Dedicó tiempo para recordar la personalidad de un escritor que lo dejó marcado para siempre y elogió los detalles de una obra que nos contiene a todos.
 
Releyendo a Rulfo

A partir de la frase “yo también soy hijo de Pedro Páramo”, exclamada por uno de los protagonistas de la novela de Juan Rulfo, Federico Campbell construye el mito del padre que nos cobija a todos.
 
“Lo importante de la frase es que ahí se establece el tema crucial de la novela, que es el parricidio, porque ese arriero es Abundio Martínez, uno de los tantos hijos de Pedro Páramo que lo asesina al final, a cuchilladas”.
 
Campbell se funde en el terreno del lector universal sorprendido y apresado por la narrativa de Rulfo y se convierte así en otro de los hijos de Pedro Páramo.
 
“Construí la idea en el sentido de que uno es hijo de su historia, de la historia de su país. Todos somos hijos de este poder institucionalizado, pero construido también como una negación de la ley”.
 
Durante su presentación, Campbell reveló que al año siguiente, en 2005, durante los festejos de los 50 años de la publicación de Pedro Páramo, daría a conocer La ficción de la memoria: Juan Rulfo ante la crítica, una antología de críticas sobre el trabajo de Rulfo.
 
“Yo comencé haciendo la antología con el prejuicio de que los mejores textos sobre Juan Rulfo se habían escrito en el extranjero, como el mismo Rulfo lo decía: ‘En México nunca se ha entendido mi obra, nunca me han querido’, decía Juan”.
 
Una vez inmerso en el trabajo de investigación, Campbell comenzó a darse cuenta de que los que mejor entendieron la obra de Rulfo fueron los mexicanos, y asegura que la entienden aún con mayor sutileza los jaliscienses.
 
Para su trabajo, el escritor recurrió a especialistas jaliscienses en Rulfo como Felipe Cobián y Federico Murguía, un historiador que califica como muy interesante, y que vive en Sayula, donde presuntamente nació Rulfo, un dato que siempre manoseó el escritor entre medias verdades.
 
“Cuando yo terminé de hacer esta antología sobre la obra de Juan Rulfo me quedé con las ganas de hacer una recopilación de trabajos sobre la persona de Juan Rulfo, sobre su vida.
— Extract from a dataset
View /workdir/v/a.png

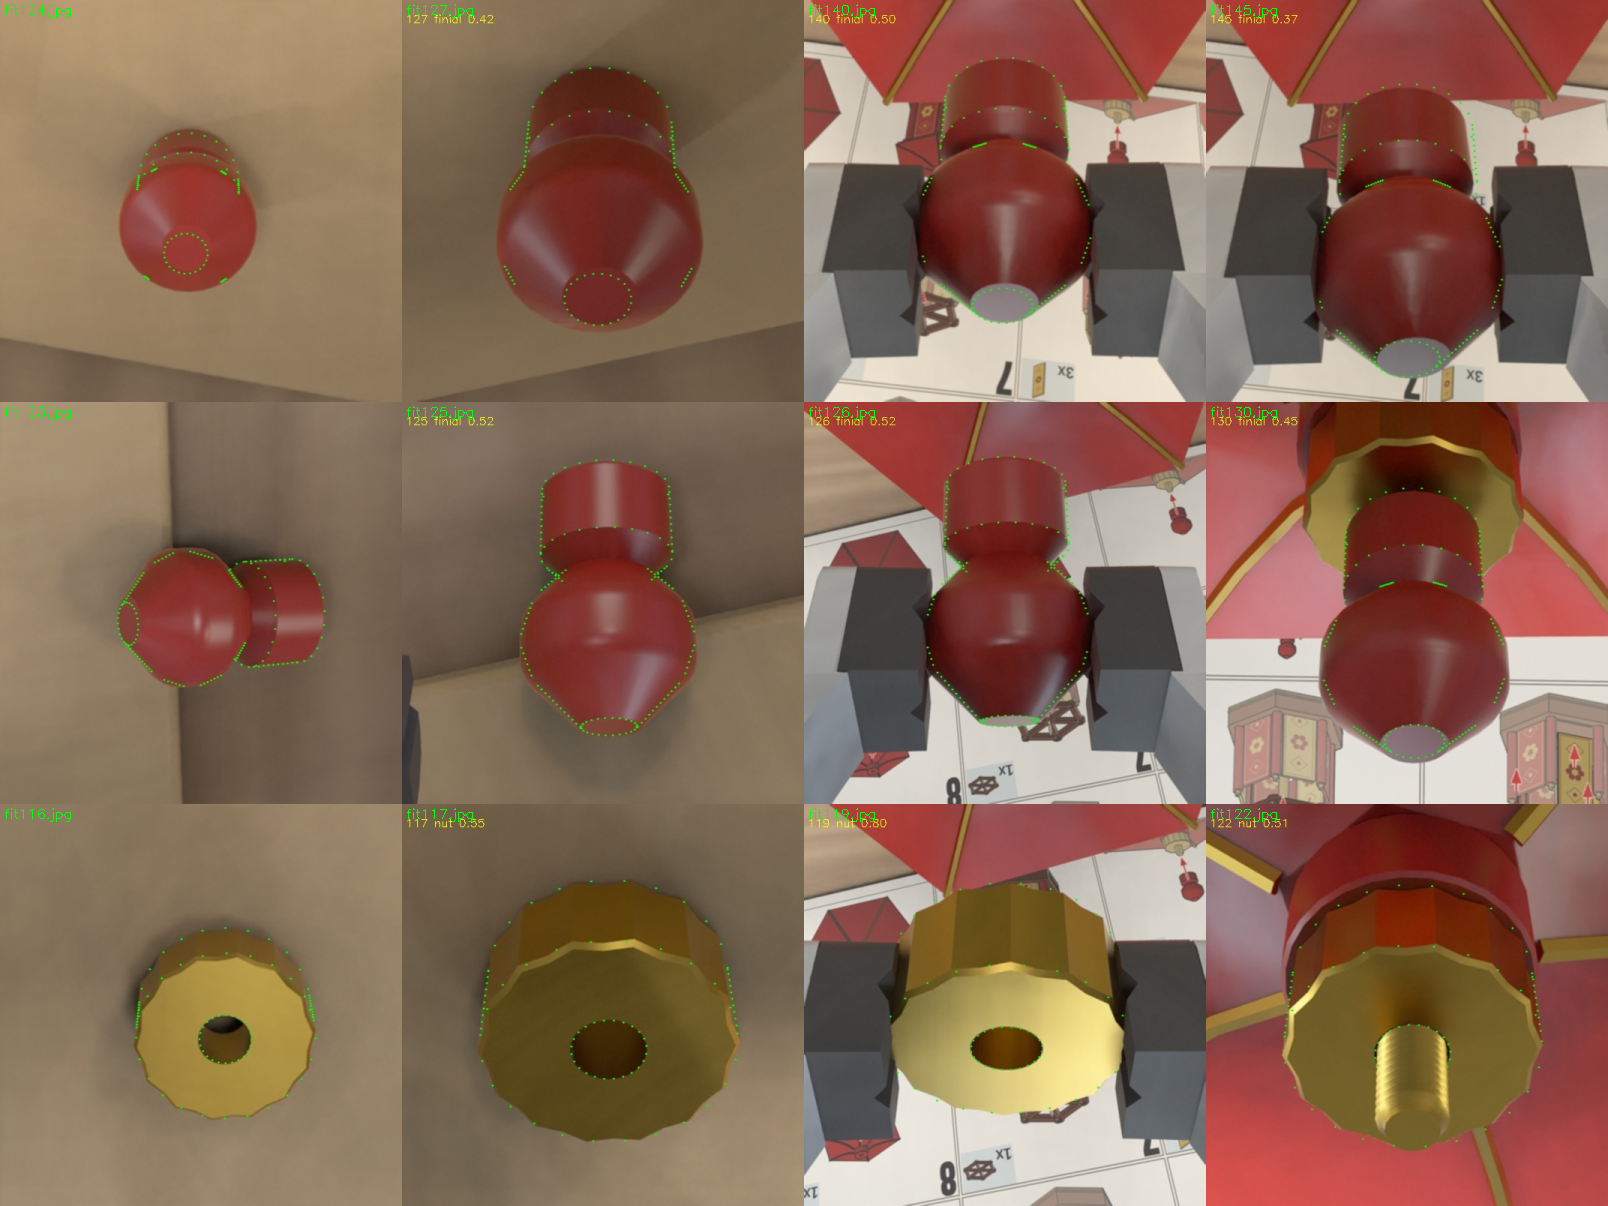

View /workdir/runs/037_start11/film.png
Que yo creo que es una biografía casi imposible, porque él se pasaba la vida contando mentiras, siempre despistaba al enemigo o a sus futuros biógrafos”.
 
Era tal su parquedad literaria, su cerrazón ante los medios y ante los lectores que lo presionaban para que siguiera escribiendo, que el hallazgo de los textos inéditos de Rulfo después de su muerte fue un acontecimiento.
 
“Después de muerto Juan Rulfo, encontraron un cuaderno donde respondía por escrito las preguntas de Máximo Simpson. Fue como si Rulfo le hubiera respondido desde el libro de los muertos a Máximo Simpson”.
 
En la entrevista, Rulfo acepta la idea de la figura de Pedro Páramo como la del encomendero de la Nueva España y da sus propias claves de una obra de la que intentaba no hablar con mucha profundidad.
 
“Dice Rulfo: Yo soy de una zona donde la conquista española fue demasiado ruda, los conquistadores ahí no dejaron ser viviente, entraron a saco, destruyeron la población indígena y la región fue recolonizada por agricultores españoles”.
 
Además de la respuesta a la entrevista, los familiares dieron a conocer otros textos, algunos inacabados, en Los cuadernos de Juan Rulfo, aunque la nueva publicación no aclara las dudas que sembró el escritor.
 
“Si la biografía de las personas es imposible, a menos de que se acepte como autoficción, más lo sería la de Juan Rulfo, porque era muy dado a las invenciones verbales, nunca precisó dónde había nacido ni en qué año”.
 
Juan Nepomuceno Carlos Pérez Rulfo Vizcaíno abrevió su nombre a Juan Rulfo y guardó muchas cosas de su pasado nada más para él.
 
“Se guardó para sí mismo que había estudiado en un seminario, atribuía unos hechos a ciertos personajes y, luego, los mismos hechos a otros, cambiaba los lugares y los nombres, pero nunca de mala fe, sin hacer daño a nadie ni burlándose de nadie”.
 
Campbell comparaba el gusto de la fábula cotidiana que le servía como literatura a Rulfo con una poeta chilena.
 
“Yo cuando hablo, invento, decía. Lo mismo que la poeta Olga Orozco cuando era niña y decía sus poemas sin escribirlos. Rulfo escribía sin escribir, hablaba, fabulaba, se divertía contando mentiras, no engañando porque como decía él: ‘no es lo mismo la mentira que la falsedad’”.
 
Los secretos de Rulfo

La mayoría de los escritores coinciden en situar dos nombres de latinoamericanos en la lista de los autores que merecían el Premio Nobel y nunca lo recibieron, uno es Jorge Luis Borges y el otro Juan Rulfo.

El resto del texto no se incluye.